NEW YORK — With a scowl on his face, former President Donald Trump took the witness stand Monday morning to testify in a $250 million civil fraud trial in which he stands accused of fraudulently inflating his net worth to gain favorable terms from banks and insurers.
In a navy suit, royal blue tie and light blue shirt, Trump raised his right hand to be sworn in, then sat at the witness stand, his shoulders hunched.
He sat just a few feet from the judge, Justice Arthur Engoron, whom Trump has called “tyrannical and unhinged,” and the judge’s law clerk, who has been a long-running target of the ex-president, earning him a gag order. As the proceedings got underway Monday morning, Trump began answering questions from a lawyer for the New York attorney general’s office, which brought the case against Trump and called him to testify.

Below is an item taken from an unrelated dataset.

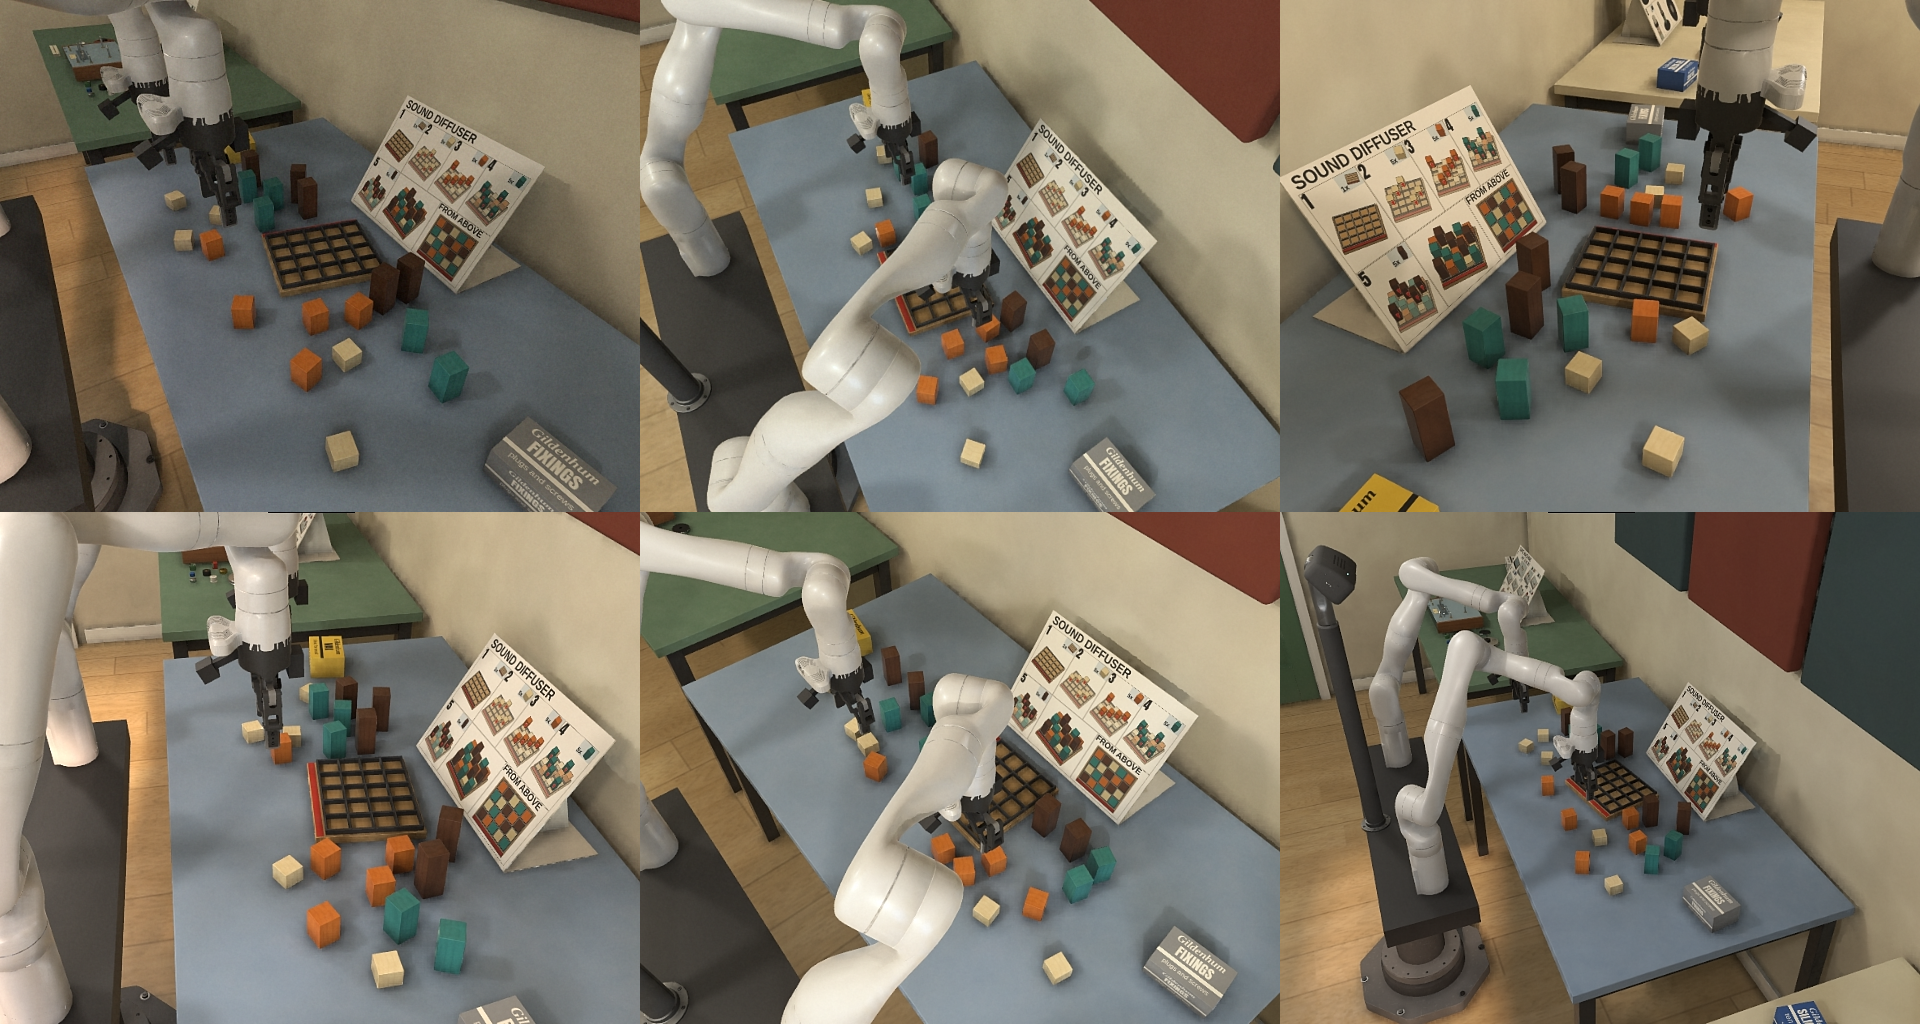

On his way into the courtroom, he told reporters, “These are political operatives that I am going to be dealing with right now.”
“It is a political warfare, as you would call it, or political lawfare, and I have a lot of names for it,” he said, “but it is usually something that takes place in third-world countries and banana republics.”
Lawyers for the attorney general’s office are expected to ask Trump primarily about his level of involvement with financial statements valuing his net worth and whether he directed the people creating those statements to inflate the figures.
He will likely face questions about the reporting structure of the Trump Organization and how that changed after he became president, as well as whether he intended for banks and insurers to rely on the allegedly fraudulent financial documents.
Before entering the courtroom, New York Attorney General Tish James told reporters: “I think it’s going to be an interesting day, but numbers and facts matter.”
Reporters began lining up outside the courthouse on Sunday afternoon around 5 p.m. in hopes of snagging one of the seats in the courtroom to observe Trump’s testimony the next morning.
Trump’s testimony comes as he is campaigning for the Republican nomination for president, and on Sunday, he used his upcoming turn on the witness stand as part of a fundraising effort, saying in a campaign email that “I am being forced to take the witness stand tomorrow in a SHAM trial in New York City where an extremely anti-Trump Attorney General is trying to impose the ‘corporate death penalty’ upon me and even my family.”
His testimony Monday was technically the second time Trump has taken the stand during the month-old trial. In late October, he testified for several minutes about out-of-court statements about the clerk, Allison Greenfield, which resulted in the judge issuing the second of two fines for violating the gag order.